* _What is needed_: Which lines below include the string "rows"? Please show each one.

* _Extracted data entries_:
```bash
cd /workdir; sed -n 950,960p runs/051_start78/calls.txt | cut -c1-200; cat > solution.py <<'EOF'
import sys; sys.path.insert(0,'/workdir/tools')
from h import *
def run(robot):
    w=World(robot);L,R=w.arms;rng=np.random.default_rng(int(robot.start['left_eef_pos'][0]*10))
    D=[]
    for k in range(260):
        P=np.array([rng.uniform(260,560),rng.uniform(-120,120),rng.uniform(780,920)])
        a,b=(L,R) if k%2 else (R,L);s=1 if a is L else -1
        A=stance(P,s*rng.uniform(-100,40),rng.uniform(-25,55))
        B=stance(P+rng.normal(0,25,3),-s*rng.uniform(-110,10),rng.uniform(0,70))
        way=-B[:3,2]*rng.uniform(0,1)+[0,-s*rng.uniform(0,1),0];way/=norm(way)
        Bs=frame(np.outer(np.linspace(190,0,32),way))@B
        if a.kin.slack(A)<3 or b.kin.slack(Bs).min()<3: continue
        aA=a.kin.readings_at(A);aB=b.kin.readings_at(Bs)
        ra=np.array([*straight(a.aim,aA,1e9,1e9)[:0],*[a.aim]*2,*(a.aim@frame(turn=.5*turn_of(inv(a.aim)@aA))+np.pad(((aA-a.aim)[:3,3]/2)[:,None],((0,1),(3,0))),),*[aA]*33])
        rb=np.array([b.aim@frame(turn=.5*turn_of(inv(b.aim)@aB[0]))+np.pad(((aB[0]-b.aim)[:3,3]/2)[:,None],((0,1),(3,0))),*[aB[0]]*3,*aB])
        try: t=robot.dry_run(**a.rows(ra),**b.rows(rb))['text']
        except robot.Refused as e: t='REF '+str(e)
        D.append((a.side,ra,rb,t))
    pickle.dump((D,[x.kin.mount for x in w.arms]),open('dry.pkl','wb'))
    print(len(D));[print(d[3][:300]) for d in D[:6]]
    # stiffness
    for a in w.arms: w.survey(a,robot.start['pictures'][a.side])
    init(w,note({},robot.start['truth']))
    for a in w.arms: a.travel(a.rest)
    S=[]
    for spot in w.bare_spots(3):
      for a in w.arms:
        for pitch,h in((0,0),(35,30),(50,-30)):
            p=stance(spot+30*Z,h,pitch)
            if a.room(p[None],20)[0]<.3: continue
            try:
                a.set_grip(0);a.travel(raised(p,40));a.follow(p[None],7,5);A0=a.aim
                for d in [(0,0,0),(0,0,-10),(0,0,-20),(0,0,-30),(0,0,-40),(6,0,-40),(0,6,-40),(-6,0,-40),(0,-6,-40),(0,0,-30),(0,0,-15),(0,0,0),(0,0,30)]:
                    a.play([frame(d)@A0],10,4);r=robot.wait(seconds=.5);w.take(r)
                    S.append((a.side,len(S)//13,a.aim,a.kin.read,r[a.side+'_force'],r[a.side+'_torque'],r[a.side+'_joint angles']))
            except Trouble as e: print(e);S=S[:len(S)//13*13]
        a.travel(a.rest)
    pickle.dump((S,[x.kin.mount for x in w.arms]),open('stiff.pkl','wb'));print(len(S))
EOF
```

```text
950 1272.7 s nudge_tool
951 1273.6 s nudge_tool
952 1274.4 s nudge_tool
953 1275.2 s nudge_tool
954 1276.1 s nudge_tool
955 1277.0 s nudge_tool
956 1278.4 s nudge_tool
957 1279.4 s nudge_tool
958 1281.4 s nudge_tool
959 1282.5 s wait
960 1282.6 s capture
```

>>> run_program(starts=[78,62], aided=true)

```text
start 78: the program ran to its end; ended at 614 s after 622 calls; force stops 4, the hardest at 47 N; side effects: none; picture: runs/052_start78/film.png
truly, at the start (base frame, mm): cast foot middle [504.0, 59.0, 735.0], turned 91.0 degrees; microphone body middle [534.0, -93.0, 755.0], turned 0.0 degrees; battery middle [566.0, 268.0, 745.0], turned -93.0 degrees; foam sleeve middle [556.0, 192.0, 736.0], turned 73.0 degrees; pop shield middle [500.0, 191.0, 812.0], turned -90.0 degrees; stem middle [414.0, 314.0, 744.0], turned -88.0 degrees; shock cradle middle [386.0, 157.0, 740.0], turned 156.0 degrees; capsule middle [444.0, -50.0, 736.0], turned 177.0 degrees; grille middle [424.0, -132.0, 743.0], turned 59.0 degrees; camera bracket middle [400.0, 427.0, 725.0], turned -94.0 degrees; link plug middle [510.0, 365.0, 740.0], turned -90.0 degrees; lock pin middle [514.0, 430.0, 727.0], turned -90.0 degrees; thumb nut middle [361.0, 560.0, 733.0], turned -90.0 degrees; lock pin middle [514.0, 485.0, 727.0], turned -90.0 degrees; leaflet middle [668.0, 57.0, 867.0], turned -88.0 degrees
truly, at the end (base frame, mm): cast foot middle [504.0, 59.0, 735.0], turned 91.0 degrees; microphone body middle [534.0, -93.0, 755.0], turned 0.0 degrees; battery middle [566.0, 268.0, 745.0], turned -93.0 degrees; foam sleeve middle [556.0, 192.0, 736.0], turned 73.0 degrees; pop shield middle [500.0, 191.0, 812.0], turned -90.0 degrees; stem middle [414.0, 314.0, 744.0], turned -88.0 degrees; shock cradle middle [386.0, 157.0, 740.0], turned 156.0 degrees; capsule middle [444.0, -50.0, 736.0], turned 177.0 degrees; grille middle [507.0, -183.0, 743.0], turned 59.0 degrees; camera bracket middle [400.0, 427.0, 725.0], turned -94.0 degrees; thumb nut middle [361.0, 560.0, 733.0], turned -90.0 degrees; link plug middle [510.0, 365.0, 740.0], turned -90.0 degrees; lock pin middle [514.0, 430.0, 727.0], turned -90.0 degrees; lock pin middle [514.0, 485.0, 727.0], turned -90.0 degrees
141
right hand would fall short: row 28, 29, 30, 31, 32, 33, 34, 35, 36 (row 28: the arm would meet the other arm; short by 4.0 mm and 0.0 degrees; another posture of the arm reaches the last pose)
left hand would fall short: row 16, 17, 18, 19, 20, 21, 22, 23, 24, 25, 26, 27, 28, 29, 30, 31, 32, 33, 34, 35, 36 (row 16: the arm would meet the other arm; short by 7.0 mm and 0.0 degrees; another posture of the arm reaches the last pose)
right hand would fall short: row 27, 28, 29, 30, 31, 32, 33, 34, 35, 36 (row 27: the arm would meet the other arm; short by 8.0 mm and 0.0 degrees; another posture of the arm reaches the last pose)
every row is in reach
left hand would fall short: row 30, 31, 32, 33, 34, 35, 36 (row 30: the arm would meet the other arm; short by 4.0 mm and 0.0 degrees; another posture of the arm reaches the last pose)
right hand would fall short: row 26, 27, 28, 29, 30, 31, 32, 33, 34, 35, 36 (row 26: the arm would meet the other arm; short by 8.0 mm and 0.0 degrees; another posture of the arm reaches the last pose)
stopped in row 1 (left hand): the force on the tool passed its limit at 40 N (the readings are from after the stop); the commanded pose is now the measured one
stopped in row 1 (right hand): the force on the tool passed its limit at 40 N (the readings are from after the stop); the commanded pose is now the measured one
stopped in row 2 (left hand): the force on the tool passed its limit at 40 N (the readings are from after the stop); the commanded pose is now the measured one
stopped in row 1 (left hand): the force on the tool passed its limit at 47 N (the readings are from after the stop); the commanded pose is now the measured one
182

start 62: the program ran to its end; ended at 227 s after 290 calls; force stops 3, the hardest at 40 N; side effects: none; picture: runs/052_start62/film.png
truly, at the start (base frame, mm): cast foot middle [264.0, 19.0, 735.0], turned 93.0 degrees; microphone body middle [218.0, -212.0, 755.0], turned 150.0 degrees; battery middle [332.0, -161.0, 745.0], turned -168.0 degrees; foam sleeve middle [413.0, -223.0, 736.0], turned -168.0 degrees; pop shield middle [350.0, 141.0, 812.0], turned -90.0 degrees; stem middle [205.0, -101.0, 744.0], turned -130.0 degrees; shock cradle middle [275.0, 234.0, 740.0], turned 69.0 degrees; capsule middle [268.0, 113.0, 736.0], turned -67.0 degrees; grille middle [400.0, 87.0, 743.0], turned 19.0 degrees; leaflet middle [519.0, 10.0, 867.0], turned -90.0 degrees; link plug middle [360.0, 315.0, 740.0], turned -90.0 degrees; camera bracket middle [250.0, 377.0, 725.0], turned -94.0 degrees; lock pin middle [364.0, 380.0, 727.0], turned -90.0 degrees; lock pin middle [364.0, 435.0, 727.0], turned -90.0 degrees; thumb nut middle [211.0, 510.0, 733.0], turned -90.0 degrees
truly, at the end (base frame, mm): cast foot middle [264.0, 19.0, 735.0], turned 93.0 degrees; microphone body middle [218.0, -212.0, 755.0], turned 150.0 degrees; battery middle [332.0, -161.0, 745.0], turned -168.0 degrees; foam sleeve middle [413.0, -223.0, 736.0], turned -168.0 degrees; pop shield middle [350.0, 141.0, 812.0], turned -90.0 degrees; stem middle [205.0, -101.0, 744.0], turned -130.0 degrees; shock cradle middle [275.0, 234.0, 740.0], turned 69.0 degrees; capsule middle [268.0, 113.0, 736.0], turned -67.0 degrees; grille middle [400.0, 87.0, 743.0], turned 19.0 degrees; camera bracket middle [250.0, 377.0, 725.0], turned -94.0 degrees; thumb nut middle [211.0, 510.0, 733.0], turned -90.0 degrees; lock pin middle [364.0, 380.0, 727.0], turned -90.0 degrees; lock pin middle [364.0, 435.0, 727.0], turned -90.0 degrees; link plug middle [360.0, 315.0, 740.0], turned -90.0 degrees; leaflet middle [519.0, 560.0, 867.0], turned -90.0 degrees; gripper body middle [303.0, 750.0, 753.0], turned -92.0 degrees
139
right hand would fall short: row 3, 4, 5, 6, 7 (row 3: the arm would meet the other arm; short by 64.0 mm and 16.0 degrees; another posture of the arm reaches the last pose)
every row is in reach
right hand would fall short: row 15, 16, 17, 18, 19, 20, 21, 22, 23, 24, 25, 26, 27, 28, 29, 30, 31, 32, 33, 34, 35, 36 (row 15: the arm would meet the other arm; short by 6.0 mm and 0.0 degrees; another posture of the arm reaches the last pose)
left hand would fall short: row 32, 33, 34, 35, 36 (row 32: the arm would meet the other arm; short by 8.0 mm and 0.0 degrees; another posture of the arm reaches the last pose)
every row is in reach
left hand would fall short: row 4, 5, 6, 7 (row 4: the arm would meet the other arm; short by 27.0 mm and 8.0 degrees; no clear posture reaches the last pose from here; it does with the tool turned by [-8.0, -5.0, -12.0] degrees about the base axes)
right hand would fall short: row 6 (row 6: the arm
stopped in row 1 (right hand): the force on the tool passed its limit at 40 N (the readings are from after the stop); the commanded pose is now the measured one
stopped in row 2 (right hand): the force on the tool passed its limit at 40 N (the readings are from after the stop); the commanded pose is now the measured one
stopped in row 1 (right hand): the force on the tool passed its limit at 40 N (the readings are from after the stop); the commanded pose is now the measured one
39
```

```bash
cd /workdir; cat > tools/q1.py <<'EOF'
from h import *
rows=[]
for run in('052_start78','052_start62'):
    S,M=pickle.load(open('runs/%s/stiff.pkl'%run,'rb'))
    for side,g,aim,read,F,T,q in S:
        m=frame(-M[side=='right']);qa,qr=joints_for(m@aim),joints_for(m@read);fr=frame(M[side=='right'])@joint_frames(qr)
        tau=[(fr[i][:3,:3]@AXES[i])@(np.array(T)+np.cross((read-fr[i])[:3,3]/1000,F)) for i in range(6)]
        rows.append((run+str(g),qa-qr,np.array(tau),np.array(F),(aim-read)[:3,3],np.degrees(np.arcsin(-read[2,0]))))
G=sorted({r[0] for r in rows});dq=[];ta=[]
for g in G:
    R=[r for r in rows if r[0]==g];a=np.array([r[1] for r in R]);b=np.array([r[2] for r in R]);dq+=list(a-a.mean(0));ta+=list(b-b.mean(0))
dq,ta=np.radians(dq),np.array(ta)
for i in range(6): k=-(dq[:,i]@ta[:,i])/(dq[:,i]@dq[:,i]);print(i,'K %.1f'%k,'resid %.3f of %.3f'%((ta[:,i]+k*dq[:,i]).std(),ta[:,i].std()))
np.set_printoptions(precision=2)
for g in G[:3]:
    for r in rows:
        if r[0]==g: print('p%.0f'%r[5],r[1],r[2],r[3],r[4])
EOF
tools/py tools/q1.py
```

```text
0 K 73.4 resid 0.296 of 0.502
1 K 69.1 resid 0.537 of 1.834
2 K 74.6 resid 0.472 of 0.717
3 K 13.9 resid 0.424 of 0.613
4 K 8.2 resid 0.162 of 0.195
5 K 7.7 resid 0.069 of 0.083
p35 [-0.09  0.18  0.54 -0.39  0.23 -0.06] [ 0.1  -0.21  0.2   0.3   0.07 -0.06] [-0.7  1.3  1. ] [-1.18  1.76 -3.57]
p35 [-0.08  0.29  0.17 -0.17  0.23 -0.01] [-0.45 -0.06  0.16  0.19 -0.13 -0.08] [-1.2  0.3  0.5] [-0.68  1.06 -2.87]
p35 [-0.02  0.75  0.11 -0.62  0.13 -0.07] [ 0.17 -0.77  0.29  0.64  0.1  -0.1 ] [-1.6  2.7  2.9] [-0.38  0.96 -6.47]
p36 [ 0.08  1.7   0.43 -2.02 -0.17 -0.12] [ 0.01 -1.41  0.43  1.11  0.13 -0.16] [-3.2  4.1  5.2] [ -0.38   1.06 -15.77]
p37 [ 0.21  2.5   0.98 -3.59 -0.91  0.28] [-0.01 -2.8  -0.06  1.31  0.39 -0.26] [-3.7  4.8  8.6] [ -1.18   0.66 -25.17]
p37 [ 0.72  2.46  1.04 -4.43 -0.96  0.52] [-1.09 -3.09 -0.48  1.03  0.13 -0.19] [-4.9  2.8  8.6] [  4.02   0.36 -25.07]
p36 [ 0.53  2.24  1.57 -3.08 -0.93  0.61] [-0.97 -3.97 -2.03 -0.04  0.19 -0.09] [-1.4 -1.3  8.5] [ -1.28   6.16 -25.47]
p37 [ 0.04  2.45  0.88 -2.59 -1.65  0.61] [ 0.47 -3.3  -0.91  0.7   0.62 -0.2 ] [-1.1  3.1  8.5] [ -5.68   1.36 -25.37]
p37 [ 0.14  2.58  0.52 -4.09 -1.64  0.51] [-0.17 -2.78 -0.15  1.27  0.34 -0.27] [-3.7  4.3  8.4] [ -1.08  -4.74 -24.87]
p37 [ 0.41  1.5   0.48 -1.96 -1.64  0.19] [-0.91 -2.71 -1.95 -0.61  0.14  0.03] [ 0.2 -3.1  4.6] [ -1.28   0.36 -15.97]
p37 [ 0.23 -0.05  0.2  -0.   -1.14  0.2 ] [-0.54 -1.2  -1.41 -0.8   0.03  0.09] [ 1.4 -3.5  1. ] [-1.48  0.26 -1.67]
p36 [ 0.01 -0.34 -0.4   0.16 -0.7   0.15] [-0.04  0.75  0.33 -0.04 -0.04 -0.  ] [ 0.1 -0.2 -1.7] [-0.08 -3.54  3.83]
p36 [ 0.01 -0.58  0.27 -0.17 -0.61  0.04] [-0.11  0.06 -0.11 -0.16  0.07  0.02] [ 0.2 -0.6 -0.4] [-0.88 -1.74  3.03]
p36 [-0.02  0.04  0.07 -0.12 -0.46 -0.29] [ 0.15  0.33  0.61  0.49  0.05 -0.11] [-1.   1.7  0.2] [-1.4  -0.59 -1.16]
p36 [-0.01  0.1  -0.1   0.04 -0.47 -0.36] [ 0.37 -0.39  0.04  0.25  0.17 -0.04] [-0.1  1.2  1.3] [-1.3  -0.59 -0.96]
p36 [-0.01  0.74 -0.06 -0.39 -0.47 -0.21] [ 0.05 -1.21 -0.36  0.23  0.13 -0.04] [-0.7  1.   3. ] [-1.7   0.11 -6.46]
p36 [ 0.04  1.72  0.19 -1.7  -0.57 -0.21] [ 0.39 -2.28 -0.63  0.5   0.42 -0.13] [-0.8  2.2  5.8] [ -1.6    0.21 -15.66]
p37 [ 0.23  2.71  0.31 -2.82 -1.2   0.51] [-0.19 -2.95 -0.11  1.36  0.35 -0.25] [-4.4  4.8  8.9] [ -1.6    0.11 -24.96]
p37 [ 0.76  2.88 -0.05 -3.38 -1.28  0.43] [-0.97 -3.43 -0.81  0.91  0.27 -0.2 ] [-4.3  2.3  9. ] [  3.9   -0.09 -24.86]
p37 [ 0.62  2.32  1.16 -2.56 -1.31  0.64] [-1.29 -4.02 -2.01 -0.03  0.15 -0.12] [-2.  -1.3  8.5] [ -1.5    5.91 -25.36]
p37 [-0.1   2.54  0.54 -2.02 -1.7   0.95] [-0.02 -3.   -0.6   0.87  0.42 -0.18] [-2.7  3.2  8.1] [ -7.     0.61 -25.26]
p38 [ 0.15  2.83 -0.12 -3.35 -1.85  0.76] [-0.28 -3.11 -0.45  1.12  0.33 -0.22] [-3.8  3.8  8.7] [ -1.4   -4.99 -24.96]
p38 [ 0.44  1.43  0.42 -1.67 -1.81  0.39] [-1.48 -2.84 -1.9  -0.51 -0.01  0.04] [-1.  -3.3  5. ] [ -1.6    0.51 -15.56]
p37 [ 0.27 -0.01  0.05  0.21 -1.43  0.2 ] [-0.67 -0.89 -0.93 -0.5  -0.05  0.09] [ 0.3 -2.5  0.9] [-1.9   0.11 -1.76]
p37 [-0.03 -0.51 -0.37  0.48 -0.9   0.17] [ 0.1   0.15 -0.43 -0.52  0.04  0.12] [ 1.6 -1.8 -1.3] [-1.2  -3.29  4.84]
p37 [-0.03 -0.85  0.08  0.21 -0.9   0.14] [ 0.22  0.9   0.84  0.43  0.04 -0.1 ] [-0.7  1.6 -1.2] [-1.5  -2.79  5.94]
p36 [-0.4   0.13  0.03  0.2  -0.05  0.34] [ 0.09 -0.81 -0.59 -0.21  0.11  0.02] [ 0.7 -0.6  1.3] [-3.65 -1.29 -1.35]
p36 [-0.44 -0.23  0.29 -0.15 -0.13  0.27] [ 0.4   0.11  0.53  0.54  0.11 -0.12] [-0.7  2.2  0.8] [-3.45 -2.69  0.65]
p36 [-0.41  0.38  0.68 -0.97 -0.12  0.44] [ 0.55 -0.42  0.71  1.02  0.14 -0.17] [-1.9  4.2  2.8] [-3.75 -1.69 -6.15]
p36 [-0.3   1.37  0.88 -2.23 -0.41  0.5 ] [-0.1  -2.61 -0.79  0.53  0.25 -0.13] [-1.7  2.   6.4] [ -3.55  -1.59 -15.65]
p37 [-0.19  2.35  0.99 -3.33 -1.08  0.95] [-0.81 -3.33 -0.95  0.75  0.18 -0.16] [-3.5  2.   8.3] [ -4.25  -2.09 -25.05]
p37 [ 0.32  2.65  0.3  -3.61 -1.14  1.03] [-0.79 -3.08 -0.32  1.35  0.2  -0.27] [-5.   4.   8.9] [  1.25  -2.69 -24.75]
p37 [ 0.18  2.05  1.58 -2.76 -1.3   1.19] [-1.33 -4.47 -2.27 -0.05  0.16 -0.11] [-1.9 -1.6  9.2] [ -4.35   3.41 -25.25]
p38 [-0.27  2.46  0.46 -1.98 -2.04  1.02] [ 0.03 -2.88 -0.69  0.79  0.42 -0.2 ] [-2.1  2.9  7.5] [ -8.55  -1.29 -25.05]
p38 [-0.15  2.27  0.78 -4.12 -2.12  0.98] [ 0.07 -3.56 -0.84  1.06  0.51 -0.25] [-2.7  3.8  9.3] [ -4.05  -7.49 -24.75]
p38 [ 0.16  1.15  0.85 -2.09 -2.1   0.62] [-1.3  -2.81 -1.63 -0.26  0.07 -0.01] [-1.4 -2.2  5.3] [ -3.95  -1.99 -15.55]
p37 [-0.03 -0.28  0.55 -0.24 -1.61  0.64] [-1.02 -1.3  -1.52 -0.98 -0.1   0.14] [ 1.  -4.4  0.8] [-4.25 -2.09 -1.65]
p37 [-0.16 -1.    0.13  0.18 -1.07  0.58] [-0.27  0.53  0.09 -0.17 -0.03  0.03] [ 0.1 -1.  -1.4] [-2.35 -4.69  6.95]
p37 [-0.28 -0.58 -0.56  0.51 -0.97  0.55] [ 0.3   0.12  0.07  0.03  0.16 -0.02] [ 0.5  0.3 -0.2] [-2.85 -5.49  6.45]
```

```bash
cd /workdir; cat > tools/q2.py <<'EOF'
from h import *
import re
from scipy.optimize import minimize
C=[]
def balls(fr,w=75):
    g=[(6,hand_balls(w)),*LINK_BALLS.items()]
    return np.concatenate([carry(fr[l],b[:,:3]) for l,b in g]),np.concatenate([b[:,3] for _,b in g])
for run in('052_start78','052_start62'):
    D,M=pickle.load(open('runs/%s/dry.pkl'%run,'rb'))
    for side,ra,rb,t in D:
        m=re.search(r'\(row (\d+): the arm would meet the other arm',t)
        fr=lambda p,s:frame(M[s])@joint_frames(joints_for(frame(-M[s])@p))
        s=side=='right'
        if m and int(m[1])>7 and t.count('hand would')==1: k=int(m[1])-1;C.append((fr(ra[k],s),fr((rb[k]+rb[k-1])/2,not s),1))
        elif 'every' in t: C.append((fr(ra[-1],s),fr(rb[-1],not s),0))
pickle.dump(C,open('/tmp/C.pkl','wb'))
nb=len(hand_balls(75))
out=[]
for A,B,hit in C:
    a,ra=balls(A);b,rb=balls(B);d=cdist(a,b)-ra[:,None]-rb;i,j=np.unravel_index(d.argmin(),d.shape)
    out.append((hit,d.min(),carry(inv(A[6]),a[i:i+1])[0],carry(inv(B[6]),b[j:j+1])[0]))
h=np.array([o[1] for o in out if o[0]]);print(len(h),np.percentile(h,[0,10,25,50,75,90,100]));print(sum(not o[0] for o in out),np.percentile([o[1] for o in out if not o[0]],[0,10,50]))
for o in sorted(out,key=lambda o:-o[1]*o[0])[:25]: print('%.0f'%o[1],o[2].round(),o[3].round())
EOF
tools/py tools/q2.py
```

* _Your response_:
        try: t=robot.dry_run(**a.rows(ra),**b.rows(rb))['text']
rows=[]
        rows.append((run+str(g),qa-qr,np.array(tau),np.array(F),(aim-read)[:3,3],np.degrees(np.arcsin(-read[2,0]))))
G=sorted({r[0] for r in rows});dq=[];ta=[]
    R=[r for r in rows if r[0]==g];a=np.array([r[1] for r in R]);b=np.array([r[2] for r in R]);dq+=list(a-a.mean(0));ta+=list(b-b.mean(0))
    for r in rows:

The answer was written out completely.